Tommaso Paradiso non è più indie. Non è nemmeno ItPop. Tommaso Paradiso è Dolce & Gabbana.

La prima volta che ho sentito nominare Tommaso Paradiso, un paio di anni fa, ancora non sapevo che sarei finita nel vortice della musica cosiddetta “indie”. Che poi ormai è “ItPop”. Che poi per quel che mi riguarda sono canzoni italiane e stop. Sempre a etichettare tutto, ecchecavolo. Alcune più elettroniche, altre che mi fanno ricordare le sonorità degli anni Ottanta, sono canzoni. Di cui tantissime, tra l’altro, mi hanno fatto riflettere su un po’ di cose (vedi La fine dei vent’anni, oppure Trentenni), altre mi hanno meravigliato per le loro rime.

Insomma, dicevo.

Quel vortice tale per cui inizi ad ascoltare Tommaso Paradiso e finisci a blaterare con i tuoi amici di una rima dei MaDe DoPO (Management del dolore post operatorio), in un delirio di canzoni che Spotify ti propone una via l’altra perché ha capito benissimo che ci sei sotto. I tuoi amici anche l’hanno capito, ma non lo concepiscono, e citare strofe assurde e altrettanto poetiche prende il doppio del gusto.
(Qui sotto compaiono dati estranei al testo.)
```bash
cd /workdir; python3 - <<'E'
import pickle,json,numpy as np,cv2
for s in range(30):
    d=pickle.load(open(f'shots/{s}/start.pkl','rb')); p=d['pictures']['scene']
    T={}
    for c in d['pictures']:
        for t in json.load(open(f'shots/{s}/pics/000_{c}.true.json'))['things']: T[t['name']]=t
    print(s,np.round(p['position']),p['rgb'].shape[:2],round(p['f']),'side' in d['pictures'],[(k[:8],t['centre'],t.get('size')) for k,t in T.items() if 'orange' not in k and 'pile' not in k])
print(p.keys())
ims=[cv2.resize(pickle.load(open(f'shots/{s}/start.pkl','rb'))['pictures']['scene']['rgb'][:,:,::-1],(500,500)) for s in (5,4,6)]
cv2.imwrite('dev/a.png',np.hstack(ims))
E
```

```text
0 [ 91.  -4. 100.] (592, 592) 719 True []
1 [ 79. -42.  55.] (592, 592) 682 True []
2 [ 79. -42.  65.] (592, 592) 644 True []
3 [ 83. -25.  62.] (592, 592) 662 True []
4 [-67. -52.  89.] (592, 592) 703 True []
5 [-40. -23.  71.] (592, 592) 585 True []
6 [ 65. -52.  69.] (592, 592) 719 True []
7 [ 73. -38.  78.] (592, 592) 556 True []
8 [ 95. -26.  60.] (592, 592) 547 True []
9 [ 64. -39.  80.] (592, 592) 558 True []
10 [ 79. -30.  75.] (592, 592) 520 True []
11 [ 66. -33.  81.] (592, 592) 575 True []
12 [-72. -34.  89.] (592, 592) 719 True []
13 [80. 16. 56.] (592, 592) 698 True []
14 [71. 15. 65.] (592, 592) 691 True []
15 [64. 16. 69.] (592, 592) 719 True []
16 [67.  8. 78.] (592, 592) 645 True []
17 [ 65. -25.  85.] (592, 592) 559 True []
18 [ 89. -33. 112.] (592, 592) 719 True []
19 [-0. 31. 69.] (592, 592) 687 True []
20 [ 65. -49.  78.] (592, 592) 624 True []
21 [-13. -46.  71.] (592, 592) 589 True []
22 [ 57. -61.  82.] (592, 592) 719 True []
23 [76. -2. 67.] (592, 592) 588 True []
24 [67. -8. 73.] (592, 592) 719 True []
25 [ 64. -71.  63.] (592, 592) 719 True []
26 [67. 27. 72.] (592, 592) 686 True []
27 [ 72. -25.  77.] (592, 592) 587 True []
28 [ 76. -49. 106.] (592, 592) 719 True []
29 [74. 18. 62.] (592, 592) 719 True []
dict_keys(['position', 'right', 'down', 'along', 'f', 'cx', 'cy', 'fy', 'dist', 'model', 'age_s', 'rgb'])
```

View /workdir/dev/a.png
Finché non prendi a vai al concerto dei The Giornalisti, fantasticando di un Tommaso che legga la tua dedica su Instagram: “Tommy ho io la tua camicia…e anche il tuo maglione blu!” e che ti chieda di uscire, mandandoti un vocale dove dice che è tardissimo, sta tornando a casa ed è completamente fatto di te.

Beh, nulla di tutto ciò.

Se non un Forum di Assago strapieno, pieno di un pubblico che è tutto fuorché quello un po’ hipster che frequenta posti (fighissimi, anche se non sono molto in target, li apprezzo comunque, come il Rocket o il Serraglio): ci sono ragazzine urlanti, che manco al concerto degli One Direction. Mischiate probabilmente a tante altre persone che Tommaso lo seguono da quando suonava allo Spazio Musica a Pavia (mi dicono..) davanti a 4 gatti.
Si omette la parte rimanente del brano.